Por J. González
¿Hacia dónde voy? ¿Qué hago? ¿Qué he hecho hasta hoy? ¿De dónde
vengo? Eran preguntas que surgían y rebotaban entre sí dentro de la cabeza de
Juan Arnulfo, mientras el sutil sonido, casi imperceptible, de un violín
vibrando en do menor sosteniendo una armoniosa pero melancólica canción, le
hacía olvidar su realidad inmediata y lo hundía en remolinos de pensamientos.
Pensamientos que se erguían como una figura de autoridad, alrededor del
individuo cuestionado y (hasta cierto punto) aturdido. Casi logró materializar
una respuesta coherente (o creyó que casi lo había logrado), cuando sonó una
molesta bocina de carro que lo trajo de un solo jalón al presente donde se
encontraba, donde tenía que bajarse precipitadamente del caluroso y tumultuoso
bus urbano. Se hizo campo a empujones respondidos por miradas no muy gratas, y
algunos roces incómodos (e indebidos algunos), hasta que llegó a la puerta
trasera del pasillo, para darse cuenta de que el timbre para solicitar la
parada no funcionaba. Procedió cívicamente a solicitar, como todo Homo sapiens sapiens normal hubiera
hecho, que se detuviera el autobús y se le abriera ipso facto la puerta trasera con un
sólido y estrepitoso: “pueeeertaaaa animaaaaal”.

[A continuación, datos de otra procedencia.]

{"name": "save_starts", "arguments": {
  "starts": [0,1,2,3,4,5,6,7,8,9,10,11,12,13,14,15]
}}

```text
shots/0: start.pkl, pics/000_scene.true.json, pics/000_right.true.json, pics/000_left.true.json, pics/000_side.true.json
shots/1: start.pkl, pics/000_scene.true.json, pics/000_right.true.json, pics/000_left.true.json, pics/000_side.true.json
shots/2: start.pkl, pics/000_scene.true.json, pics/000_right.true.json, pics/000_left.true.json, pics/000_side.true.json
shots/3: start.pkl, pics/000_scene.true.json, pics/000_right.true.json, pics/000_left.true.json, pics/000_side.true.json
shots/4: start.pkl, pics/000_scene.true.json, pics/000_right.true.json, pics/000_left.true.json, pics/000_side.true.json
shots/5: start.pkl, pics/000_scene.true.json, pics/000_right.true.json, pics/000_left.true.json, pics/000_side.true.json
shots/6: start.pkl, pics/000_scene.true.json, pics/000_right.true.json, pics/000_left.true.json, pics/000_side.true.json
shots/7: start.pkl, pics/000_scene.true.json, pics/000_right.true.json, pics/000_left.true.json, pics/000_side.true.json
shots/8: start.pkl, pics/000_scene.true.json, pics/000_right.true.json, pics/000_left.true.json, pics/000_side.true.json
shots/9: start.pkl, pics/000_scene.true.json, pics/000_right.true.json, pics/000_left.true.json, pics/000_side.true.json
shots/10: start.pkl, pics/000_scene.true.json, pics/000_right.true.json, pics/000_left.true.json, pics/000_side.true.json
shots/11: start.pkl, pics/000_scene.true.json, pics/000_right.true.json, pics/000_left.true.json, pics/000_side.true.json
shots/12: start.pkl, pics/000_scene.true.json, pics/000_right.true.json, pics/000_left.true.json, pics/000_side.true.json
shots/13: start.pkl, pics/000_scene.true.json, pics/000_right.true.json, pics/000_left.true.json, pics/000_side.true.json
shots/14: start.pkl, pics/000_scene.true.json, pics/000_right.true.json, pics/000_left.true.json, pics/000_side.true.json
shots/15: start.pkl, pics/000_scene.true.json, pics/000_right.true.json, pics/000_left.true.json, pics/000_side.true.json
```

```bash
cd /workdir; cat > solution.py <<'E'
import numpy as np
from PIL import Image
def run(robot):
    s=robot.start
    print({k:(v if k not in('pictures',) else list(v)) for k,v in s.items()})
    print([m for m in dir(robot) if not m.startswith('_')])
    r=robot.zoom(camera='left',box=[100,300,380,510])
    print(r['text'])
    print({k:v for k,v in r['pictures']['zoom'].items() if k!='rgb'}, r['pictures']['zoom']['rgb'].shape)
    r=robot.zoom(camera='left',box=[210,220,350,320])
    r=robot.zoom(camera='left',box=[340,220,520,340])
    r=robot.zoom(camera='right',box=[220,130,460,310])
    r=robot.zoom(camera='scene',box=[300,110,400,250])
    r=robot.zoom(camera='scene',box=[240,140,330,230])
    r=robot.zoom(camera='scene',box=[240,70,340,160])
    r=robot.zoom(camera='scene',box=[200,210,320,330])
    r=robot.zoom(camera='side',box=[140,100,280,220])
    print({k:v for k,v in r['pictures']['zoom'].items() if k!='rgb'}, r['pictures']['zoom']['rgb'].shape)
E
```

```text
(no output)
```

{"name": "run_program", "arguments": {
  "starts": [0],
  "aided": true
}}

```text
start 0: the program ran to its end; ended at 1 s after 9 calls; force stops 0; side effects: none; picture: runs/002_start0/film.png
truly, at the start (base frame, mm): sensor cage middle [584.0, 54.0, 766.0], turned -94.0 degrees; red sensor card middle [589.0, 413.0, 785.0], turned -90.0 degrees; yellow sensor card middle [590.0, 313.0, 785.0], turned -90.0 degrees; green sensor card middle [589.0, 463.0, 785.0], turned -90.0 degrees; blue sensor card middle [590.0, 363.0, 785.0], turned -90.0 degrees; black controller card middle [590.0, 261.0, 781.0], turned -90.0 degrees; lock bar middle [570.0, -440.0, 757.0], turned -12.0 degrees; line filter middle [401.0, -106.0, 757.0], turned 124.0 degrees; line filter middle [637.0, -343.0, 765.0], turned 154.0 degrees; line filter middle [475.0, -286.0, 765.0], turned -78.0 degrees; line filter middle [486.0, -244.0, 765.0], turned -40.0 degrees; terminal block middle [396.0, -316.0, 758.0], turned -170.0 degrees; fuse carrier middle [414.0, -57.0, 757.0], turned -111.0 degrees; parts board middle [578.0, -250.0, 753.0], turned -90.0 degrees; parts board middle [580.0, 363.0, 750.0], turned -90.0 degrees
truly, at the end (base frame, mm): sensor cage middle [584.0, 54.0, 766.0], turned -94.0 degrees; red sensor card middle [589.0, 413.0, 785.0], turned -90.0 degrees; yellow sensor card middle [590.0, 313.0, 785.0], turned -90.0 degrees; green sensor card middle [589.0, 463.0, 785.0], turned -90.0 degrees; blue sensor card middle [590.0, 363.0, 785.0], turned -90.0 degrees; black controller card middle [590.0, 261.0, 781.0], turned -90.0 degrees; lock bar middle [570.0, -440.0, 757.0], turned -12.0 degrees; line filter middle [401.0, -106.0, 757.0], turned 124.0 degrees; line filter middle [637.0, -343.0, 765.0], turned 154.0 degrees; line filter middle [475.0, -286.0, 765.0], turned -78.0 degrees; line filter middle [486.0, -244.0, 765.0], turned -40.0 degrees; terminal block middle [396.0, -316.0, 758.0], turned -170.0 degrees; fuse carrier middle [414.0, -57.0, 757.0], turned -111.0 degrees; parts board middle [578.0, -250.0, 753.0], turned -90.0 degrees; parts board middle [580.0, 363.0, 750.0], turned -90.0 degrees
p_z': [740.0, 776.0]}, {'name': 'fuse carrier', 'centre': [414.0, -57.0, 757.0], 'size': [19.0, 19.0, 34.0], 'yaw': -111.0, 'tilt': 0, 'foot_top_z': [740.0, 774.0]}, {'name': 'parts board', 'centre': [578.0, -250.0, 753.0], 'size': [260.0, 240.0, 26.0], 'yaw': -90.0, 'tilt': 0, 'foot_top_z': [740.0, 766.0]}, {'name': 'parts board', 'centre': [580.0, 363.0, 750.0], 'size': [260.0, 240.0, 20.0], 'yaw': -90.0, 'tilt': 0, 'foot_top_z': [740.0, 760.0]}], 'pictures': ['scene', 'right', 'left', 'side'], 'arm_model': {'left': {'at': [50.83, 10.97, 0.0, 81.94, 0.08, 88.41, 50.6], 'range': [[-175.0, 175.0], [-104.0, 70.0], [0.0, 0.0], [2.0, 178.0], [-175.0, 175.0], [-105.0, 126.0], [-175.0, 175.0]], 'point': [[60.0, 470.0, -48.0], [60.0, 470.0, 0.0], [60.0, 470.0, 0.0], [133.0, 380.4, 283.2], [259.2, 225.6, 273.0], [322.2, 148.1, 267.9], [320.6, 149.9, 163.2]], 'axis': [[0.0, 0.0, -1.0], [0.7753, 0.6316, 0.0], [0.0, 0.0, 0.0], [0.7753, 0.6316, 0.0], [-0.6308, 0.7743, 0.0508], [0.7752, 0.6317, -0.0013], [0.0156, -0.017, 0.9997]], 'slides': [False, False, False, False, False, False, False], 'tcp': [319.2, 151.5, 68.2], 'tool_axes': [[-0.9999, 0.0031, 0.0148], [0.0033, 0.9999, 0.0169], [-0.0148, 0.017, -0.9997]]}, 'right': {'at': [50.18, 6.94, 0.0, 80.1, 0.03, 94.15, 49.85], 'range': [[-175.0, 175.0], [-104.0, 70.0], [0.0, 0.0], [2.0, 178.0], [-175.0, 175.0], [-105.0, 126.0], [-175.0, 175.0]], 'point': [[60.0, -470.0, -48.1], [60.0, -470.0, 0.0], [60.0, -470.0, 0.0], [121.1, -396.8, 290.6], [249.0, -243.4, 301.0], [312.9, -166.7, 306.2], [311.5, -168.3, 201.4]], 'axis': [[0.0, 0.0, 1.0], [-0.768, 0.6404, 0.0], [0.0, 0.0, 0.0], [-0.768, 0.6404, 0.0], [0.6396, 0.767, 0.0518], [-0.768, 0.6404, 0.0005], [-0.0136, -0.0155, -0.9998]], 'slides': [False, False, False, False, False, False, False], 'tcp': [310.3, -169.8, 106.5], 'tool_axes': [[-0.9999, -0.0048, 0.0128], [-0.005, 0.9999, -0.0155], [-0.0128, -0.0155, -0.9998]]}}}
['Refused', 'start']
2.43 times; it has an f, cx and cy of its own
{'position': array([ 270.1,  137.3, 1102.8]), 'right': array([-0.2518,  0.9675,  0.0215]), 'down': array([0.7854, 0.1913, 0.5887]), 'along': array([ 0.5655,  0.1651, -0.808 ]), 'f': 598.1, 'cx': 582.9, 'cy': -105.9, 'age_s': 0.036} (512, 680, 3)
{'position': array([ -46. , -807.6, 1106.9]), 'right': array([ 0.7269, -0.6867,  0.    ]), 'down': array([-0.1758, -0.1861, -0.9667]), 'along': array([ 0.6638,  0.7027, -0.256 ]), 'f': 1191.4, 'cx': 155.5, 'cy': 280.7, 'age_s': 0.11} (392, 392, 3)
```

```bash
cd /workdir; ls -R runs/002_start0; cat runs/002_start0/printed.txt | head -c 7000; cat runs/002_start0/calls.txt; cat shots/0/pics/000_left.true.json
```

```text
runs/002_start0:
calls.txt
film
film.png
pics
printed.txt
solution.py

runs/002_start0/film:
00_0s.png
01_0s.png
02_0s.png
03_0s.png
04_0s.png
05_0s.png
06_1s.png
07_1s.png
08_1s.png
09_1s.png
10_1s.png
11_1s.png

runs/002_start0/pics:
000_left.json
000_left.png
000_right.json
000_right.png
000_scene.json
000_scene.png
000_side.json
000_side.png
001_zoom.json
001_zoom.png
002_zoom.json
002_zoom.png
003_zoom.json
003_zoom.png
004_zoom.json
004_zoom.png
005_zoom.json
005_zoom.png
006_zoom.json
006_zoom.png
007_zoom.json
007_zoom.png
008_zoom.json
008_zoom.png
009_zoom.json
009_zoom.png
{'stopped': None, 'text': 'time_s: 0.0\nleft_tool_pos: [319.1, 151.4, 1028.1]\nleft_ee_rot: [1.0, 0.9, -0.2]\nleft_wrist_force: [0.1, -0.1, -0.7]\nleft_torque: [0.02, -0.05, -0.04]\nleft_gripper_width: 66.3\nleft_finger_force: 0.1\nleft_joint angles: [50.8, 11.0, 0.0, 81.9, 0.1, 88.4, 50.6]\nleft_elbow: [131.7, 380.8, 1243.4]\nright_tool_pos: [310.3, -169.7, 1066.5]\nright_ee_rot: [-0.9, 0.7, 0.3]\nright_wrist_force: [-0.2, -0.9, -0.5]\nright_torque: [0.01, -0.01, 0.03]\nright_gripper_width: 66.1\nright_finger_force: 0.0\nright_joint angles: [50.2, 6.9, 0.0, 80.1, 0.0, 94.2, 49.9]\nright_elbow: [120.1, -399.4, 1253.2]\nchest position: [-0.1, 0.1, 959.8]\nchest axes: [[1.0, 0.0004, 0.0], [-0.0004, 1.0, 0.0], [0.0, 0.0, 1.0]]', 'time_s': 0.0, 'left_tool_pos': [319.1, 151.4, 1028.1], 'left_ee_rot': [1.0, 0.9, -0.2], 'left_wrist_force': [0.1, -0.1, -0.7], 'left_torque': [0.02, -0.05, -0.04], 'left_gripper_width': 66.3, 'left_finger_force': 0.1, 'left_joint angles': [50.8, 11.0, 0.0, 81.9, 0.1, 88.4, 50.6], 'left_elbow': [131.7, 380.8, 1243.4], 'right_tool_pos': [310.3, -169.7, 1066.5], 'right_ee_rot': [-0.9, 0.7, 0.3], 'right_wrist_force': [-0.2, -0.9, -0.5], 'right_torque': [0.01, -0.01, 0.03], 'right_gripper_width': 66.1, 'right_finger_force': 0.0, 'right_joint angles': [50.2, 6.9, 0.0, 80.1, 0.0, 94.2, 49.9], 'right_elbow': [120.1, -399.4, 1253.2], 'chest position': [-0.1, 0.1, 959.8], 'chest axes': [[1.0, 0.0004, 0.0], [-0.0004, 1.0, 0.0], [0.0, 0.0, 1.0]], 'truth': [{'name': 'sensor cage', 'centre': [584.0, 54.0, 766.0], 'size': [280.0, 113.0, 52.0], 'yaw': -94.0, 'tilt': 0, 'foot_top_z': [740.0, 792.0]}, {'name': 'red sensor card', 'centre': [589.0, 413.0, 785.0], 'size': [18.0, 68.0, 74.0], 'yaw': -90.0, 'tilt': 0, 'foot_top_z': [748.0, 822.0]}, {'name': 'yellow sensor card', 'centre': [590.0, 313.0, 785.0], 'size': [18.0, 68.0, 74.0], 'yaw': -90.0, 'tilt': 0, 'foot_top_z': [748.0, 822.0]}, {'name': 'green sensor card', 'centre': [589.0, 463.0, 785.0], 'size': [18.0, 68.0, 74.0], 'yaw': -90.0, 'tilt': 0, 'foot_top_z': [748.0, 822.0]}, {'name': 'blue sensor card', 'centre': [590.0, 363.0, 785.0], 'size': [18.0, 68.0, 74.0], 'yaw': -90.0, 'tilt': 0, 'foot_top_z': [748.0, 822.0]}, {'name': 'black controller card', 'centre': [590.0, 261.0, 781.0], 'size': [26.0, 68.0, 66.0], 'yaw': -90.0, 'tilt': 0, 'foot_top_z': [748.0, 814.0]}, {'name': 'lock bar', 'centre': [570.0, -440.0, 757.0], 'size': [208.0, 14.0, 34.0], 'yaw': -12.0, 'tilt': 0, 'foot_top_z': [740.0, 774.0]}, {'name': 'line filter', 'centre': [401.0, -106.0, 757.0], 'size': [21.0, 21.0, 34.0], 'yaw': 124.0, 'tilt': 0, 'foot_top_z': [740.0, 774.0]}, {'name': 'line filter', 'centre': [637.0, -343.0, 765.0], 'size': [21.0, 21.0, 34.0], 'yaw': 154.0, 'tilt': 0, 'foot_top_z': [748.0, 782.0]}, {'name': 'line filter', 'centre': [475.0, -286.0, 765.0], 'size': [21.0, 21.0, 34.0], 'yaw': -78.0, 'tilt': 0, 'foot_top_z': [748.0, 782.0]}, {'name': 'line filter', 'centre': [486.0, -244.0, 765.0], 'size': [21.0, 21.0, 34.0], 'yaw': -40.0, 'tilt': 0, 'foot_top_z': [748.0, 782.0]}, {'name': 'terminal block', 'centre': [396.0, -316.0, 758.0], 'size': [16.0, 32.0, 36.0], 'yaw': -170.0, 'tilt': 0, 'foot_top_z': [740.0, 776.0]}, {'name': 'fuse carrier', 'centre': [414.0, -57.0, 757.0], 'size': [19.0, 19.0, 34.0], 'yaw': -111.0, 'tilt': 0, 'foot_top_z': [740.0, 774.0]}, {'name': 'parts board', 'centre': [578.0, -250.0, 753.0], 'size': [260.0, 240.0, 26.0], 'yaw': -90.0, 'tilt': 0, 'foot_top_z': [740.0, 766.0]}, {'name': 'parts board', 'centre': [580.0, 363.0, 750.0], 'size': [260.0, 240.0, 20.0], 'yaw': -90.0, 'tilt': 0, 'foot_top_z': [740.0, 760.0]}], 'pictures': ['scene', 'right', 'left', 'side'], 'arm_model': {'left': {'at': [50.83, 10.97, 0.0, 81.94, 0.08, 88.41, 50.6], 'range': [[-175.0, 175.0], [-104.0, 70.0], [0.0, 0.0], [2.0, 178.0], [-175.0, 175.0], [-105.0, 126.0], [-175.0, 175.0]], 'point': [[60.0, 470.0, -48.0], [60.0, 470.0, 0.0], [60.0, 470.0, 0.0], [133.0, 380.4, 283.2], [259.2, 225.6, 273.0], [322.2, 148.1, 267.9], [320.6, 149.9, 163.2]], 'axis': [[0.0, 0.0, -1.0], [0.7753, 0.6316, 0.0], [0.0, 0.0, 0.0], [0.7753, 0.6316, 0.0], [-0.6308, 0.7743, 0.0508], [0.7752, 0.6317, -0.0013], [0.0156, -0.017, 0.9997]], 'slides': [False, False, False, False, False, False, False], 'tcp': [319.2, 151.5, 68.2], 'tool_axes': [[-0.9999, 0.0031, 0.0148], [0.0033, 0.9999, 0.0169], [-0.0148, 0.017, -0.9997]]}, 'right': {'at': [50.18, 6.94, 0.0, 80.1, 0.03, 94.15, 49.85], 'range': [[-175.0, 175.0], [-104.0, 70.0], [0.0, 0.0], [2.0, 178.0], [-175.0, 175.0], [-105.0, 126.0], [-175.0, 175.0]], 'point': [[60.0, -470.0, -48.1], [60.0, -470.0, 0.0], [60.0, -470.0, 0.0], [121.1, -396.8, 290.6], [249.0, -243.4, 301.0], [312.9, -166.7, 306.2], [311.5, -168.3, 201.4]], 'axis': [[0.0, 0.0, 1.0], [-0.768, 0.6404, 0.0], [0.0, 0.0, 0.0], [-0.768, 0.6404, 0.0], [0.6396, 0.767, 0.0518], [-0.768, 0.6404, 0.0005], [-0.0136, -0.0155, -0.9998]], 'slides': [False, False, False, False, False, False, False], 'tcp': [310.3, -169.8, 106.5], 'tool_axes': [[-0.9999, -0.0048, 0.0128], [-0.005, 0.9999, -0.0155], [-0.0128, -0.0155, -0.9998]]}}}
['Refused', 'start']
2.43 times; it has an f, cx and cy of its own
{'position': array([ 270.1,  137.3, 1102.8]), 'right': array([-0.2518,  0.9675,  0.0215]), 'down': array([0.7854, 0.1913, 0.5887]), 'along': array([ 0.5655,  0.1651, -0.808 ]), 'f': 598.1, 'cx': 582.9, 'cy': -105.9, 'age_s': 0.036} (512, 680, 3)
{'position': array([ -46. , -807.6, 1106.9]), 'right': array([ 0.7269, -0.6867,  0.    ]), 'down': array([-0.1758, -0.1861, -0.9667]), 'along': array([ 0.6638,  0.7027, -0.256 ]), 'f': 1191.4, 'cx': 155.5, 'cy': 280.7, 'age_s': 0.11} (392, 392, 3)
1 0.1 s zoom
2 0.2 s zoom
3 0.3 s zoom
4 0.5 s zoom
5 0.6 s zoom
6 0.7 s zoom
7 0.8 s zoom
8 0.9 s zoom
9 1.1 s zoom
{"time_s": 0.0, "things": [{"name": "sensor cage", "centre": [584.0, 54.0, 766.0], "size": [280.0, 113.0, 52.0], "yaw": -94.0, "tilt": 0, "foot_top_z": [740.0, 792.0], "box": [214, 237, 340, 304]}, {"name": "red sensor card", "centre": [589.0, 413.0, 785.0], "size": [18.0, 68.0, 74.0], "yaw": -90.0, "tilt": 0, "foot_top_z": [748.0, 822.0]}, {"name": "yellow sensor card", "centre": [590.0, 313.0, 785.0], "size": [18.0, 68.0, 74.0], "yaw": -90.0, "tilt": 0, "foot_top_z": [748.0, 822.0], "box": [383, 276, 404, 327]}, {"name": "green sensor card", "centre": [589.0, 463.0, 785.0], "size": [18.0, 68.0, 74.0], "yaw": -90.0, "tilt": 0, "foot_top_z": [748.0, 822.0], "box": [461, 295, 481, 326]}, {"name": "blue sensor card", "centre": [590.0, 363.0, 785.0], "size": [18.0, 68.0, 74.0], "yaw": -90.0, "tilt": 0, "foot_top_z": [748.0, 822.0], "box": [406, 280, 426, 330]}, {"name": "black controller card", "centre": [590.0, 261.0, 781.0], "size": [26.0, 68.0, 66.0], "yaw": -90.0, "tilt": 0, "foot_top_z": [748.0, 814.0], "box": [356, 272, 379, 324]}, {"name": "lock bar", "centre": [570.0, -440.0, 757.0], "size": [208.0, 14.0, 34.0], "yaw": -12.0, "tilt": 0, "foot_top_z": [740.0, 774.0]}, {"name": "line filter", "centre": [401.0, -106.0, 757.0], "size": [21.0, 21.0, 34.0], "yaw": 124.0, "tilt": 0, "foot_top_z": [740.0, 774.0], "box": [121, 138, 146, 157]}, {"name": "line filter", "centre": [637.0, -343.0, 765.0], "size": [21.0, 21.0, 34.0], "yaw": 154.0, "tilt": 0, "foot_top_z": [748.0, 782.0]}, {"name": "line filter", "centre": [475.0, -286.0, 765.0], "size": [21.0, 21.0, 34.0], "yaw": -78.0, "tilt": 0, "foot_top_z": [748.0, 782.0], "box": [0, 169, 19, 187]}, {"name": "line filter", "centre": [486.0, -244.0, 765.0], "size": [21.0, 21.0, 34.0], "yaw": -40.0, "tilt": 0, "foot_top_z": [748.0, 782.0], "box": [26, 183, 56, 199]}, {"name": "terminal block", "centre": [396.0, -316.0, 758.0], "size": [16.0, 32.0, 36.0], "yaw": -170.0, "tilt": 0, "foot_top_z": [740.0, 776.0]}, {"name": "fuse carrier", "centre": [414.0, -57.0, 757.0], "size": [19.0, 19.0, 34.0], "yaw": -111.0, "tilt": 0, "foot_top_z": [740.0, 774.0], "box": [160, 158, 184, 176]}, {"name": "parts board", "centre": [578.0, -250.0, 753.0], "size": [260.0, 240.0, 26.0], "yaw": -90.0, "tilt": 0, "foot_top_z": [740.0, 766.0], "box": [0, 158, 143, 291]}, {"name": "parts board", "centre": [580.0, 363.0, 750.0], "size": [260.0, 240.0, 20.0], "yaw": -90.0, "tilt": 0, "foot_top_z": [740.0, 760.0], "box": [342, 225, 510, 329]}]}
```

Acto seguido se encontraba
afuera del bus, 750 metros delante de su destino planeado, y bajo un violento aguacero
torrencial típico de cambio climático en la selva tropical centroamericana.
Sintió el agua en su cara, en sus manos, en su cabello desordenado y en los
dedos de su pie derecho (se había roto el zapato, otra vez, como era de
esperarse). Sintió entonces una calma extraña, una paz que le nacía en el
centro del pecho y se le extendía por todo el sistema nervioso en forma de
electricidad, y levantó la cabeza para contemplar el absurdo correr urbano de
la vida cotidiana, que evoca un gran hormiguero cuando un niño descarga su
terrible ira sobre el montículo de tierra arenosa que protege el nido lleno de
insectos laboriosos e impasibles. Corrió unos 20 metros bajo la lluvia hasta
que alcanzó refugio bajo el techo del pabellón frontal de la iglesia municipal
de Nuestra Señora de la Misericordia, donde leyó detenidamente las grandes
letras talladas en una imponente puerta de Cristóbal (árbol actualmente extinto
pero muy común en las faldas de la Cordillera de Huanacaztli en la Costa Rica
de los años 1900), que decían: “Y las
puertas del infierno nada podrán contra la Iglesia”; iba a seguir con su
detallada y curiosa inspección cuando escuchó una voz conocida entre el
aguacero gritar: “Cuidao se me
resfriiiaaaa Juanciiiitoooo, veniiii guevooooon”. Era Marcos, su amigo de
la universidad, en un maltrecho Jeep negro del 86’, indicándole que se montara
deprisa. Y Juan ni lento ni perezoso que se hace clavado adentro del carro.
Entre un par de “cómo estás guevón” y “cuál es
la que promete hoy”, se estableció el plan: un par de bebidas espirituosas para
la sed y un par de humitos densos “pa la ansiedá”. Tres horas y un cuarto
después ahí estaban Marcos y Juancito, profundamente retraídos en una
conversación sin inicio ni final sobre el carácter insaciablemente feroz del
ego de la raza humana, y como el mismo ha sido de gran ayuda para la evolución
de la especie en el pasado pero hoy en día deforma el camino hacia la plenitud
del hombre; hasta que se percatan que al otro lado de la barra hay 4 ojos del
sexo opuesto mirándolos fijamente y diciendo descaradamente, desde el iris
hasta el nervio óptico: “Traiga ese ego pa gozármelo todo”.